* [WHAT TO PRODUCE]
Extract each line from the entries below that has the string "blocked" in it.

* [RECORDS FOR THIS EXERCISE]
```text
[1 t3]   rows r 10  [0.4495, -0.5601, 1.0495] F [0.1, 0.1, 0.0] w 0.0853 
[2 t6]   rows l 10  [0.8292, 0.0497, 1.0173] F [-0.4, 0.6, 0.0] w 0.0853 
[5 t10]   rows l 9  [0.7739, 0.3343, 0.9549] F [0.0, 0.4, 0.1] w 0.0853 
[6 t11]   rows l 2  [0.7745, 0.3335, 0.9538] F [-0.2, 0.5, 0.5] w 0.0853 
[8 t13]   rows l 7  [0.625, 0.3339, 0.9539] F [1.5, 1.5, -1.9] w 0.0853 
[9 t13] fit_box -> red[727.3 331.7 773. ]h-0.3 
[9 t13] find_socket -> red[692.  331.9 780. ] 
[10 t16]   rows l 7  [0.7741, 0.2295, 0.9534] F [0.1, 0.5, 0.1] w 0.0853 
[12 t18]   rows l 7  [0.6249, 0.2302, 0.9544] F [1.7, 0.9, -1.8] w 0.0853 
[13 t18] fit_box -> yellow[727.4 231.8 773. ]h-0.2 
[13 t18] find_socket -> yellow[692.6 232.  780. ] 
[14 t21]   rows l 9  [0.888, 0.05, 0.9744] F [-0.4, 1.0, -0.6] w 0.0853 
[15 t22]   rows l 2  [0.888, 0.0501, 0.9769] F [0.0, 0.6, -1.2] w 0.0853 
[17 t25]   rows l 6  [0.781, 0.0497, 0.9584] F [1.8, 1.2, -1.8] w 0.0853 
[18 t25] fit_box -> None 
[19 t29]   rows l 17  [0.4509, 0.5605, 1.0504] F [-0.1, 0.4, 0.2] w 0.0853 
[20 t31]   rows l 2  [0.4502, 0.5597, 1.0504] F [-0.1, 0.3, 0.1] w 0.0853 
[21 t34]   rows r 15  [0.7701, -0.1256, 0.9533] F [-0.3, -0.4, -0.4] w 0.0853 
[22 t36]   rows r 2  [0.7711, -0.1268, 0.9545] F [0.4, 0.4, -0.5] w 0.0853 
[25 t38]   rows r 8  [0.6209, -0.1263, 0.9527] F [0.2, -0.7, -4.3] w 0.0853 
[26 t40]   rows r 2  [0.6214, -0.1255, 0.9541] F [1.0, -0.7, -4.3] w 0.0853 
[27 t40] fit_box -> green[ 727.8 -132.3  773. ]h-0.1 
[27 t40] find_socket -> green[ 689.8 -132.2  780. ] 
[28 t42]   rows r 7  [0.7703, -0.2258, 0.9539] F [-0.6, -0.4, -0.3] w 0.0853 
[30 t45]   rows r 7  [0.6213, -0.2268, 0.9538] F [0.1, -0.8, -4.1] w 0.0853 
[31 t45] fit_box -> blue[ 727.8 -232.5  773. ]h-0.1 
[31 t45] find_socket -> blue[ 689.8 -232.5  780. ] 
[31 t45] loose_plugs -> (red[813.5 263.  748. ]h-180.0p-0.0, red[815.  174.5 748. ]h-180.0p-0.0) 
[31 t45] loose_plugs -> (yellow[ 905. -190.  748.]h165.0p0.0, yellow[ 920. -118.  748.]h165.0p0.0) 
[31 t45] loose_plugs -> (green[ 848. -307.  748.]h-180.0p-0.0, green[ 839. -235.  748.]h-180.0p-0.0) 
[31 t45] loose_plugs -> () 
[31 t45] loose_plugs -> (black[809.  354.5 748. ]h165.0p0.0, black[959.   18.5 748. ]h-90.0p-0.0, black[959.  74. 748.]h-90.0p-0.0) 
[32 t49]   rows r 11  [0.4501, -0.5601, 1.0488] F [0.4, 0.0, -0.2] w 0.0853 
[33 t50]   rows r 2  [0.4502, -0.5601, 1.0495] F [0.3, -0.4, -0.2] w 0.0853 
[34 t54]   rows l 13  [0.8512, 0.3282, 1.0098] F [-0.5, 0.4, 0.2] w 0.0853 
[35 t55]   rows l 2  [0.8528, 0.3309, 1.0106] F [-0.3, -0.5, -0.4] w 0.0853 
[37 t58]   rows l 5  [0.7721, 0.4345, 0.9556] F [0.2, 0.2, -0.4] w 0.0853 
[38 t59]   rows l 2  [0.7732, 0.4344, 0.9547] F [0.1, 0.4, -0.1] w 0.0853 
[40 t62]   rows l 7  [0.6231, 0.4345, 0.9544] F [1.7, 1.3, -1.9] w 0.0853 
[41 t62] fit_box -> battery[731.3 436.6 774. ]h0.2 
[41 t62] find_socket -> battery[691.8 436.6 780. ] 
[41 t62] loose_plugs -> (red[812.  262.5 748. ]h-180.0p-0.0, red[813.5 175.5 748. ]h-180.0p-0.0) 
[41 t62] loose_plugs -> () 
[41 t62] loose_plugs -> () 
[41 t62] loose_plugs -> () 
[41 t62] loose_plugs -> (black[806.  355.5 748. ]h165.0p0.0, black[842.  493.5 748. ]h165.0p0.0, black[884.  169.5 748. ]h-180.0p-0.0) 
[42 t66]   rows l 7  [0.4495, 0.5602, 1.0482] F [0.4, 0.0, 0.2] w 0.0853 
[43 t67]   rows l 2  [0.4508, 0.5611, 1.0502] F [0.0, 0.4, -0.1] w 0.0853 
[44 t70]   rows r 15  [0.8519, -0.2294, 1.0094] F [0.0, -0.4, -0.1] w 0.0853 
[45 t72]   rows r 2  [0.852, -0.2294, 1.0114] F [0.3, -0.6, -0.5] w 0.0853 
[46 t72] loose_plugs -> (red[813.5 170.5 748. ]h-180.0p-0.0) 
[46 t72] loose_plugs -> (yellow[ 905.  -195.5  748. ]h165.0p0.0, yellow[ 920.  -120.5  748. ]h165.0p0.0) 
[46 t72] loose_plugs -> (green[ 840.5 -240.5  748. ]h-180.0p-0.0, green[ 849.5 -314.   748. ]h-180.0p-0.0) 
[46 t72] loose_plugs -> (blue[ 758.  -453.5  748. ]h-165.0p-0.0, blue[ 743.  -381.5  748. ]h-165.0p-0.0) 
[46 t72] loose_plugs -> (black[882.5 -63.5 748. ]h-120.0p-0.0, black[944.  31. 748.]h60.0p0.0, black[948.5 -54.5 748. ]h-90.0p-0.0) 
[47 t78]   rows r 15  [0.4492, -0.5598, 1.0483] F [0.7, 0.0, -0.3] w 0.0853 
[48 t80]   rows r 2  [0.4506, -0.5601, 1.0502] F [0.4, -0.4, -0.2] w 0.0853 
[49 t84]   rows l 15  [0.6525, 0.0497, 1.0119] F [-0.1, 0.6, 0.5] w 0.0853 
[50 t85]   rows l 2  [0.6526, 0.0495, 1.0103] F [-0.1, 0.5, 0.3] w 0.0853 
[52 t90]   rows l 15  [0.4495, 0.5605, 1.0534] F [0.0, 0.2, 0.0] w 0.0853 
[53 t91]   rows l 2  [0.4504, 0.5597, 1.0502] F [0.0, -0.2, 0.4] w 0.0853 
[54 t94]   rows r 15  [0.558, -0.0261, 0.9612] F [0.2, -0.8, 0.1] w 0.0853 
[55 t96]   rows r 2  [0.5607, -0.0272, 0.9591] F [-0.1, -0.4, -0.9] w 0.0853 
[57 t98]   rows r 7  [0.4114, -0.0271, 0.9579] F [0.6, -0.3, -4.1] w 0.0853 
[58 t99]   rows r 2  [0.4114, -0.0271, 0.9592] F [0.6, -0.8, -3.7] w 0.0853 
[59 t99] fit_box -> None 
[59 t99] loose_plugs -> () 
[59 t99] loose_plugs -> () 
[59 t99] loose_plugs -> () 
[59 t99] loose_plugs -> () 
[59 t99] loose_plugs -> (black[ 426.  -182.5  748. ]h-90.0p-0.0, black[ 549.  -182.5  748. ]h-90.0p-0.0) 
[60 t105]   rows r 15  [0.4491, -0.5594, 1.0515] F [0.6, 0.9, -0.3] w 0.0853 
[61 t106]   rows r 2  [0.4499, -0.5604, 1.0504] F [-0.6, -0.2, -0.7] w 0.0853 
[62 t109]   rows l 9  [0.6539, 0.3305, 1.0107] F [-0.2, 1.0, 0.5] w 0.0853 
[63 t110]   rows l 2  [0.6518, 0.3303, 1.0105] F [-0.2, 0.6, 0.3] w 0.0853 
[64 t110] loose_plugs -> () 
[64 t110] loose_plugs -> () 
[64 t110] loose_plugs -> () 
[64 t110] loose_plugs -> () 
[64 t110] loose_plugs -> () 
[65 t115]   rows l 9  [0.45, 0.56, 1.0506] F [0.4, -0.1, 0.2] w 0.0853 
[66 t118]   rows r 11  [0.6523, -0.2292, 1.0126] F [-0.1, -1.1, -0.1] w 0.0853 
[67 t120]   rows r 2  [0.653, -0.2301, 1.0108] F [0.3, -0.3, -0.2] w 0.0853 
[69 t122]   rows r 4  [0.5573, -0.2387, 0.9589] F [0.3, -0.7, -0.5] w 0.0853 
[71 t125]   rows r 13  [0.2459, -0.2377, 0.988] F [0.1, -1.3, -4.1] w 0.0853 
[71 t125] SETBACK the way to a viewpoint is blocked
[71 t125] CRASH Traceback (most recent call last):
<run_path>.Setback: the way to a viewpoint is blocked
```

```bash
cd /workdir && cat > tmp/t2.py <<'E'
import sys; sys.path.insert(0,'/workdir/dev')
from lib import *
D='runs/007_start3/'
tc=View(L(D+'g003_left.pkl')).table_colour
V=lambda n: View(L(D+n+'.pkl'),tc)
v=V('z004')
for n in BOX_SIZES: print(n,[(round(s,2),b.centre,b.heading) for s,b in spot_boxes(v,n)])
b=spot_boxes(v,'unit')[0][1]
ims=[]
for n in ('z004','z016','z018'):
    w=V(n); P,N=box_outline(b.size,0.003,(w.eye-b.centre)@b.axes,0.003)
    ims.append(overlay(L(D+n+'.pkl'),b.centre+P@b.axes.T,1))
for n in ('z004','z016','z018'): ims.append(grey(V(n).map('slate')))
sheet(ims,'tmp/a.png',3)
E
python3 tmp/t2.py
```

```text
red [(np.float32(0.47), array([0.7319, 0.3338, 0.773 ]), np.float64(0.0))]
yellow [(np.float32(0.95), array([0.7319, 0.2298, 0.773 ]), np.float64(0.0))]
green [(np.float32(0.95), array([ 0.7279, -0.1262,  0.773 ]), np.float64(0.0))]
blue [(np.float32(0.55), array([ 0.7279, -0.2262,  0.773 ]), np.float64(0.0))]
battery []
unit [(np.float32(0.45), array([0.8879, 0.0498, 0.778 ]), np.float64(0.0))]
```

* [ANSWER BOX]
[71 t125] SETBACK the way to a viewpoint is blocked
<run_path>.Setback: the way to a viewpoint is blocked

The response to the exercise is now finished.